Clinical narratives are a valuable source of information for both patient care and
biomedical research. Given the unstructured nature of medical reports, specific automatic
techniques are required to extract relevant entities from such texts. In the natural
language processing (NLP) community, this task is often addressed by using supervised
methods. To develop such methods, both reliably-annotated corpora and elaborately
designed features are needed. Despite the recent advances on corpora collection and
annotation, research on multiple domains and languages is still limited. In addition,
to compute the features required for supervised classification, suitable language-
and domain-specific tools are needed.

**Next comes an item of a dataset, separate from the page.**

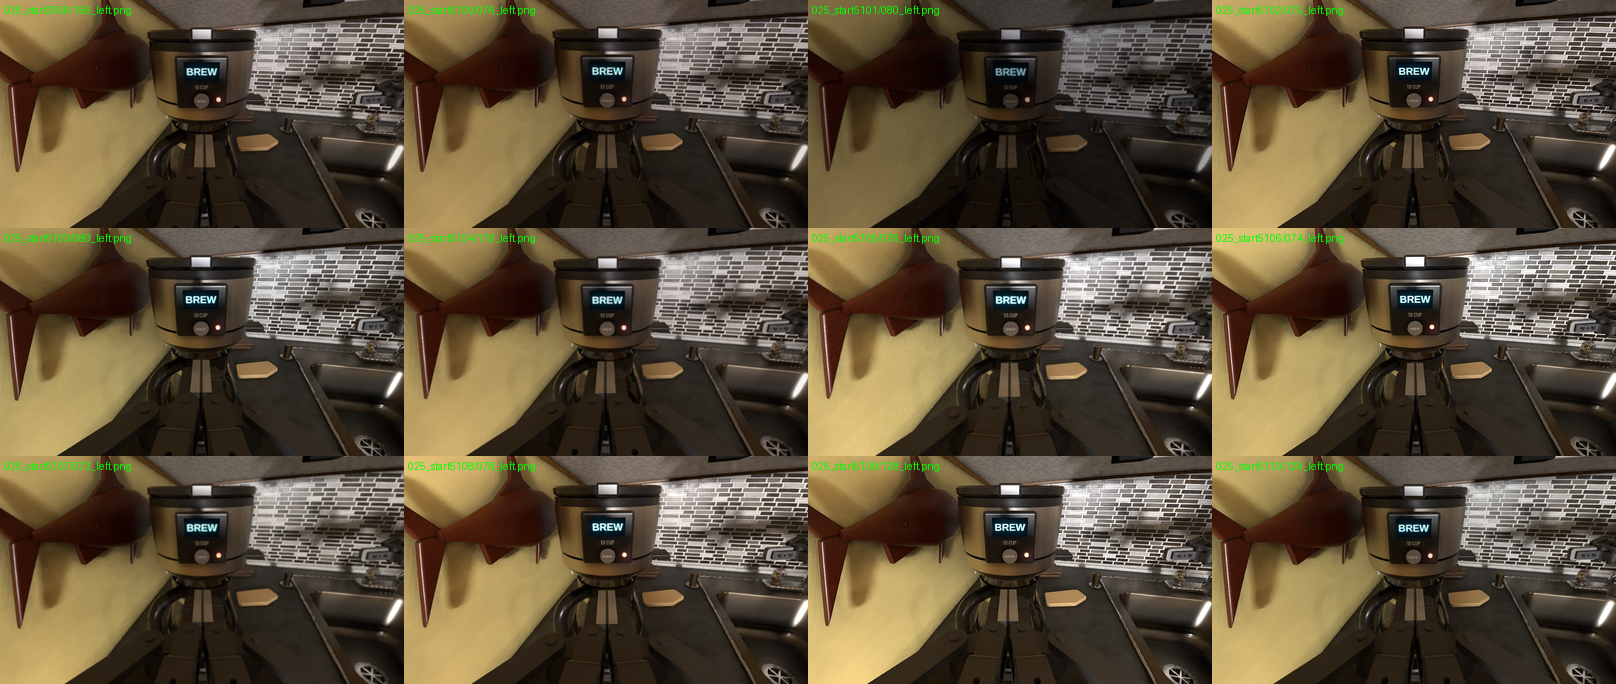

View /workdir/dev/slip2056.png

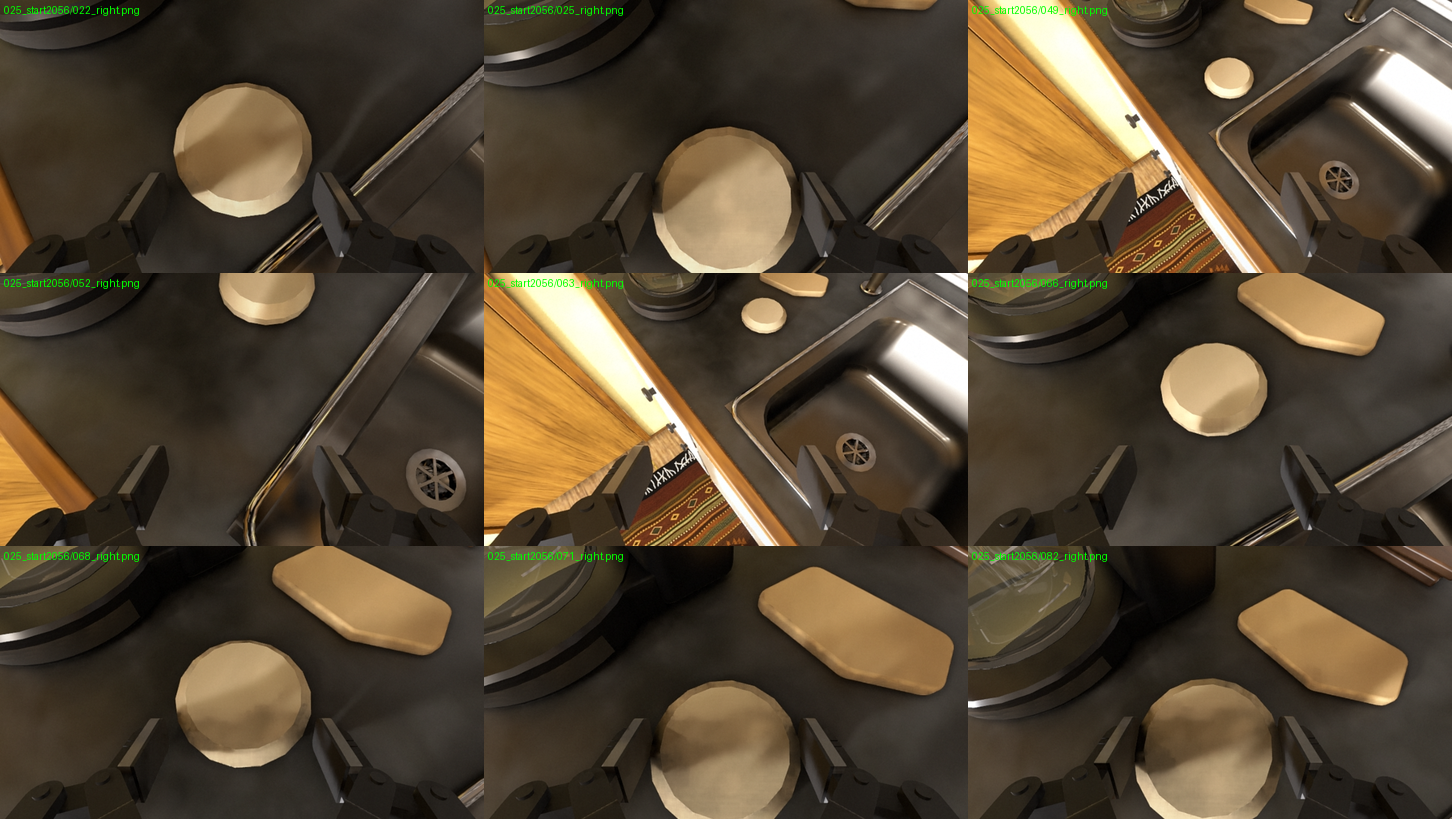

In this work, we propose a novel application
of recurrent neural networks (RNNs) for event extraction from medical reports written
in Italian. To train and evaluate the proposed approach, we annotated a corpus of
75 cardiology reports for a total of 4,365 mentions of relevant events and their attributes
(e.g., the polarity). For the annotation task, we developed specific annotation guidelines,
which are provided together with this paper. The RNN-based classifier was trained
on a training set including 3,335 events (60 documents). The resulting model was integrated
into an NLP pipeline that uses a dictionary lookup approach to search for relevant
concepts inside the text. A test set of 1,030 events (15 documents) was used to evaluate
and compare different pipeline configurations. As a main result, using the RNN-based
classifier instead of the dictionary lookup approach allowed increasing recall from
52.4% to 88.9%, and precision from 81.1% to 88.2%. Further, using the two methods
in combination, we obtained final recall, precision, and F1 score of 91.7%, 88.6%,
and 90.1%, respectively. These experiments indicate that integrating a well-performing
RNN-based classifier with a standard knowledge-based approach can be a good strategy
to extract information from clinical text in non-English languages.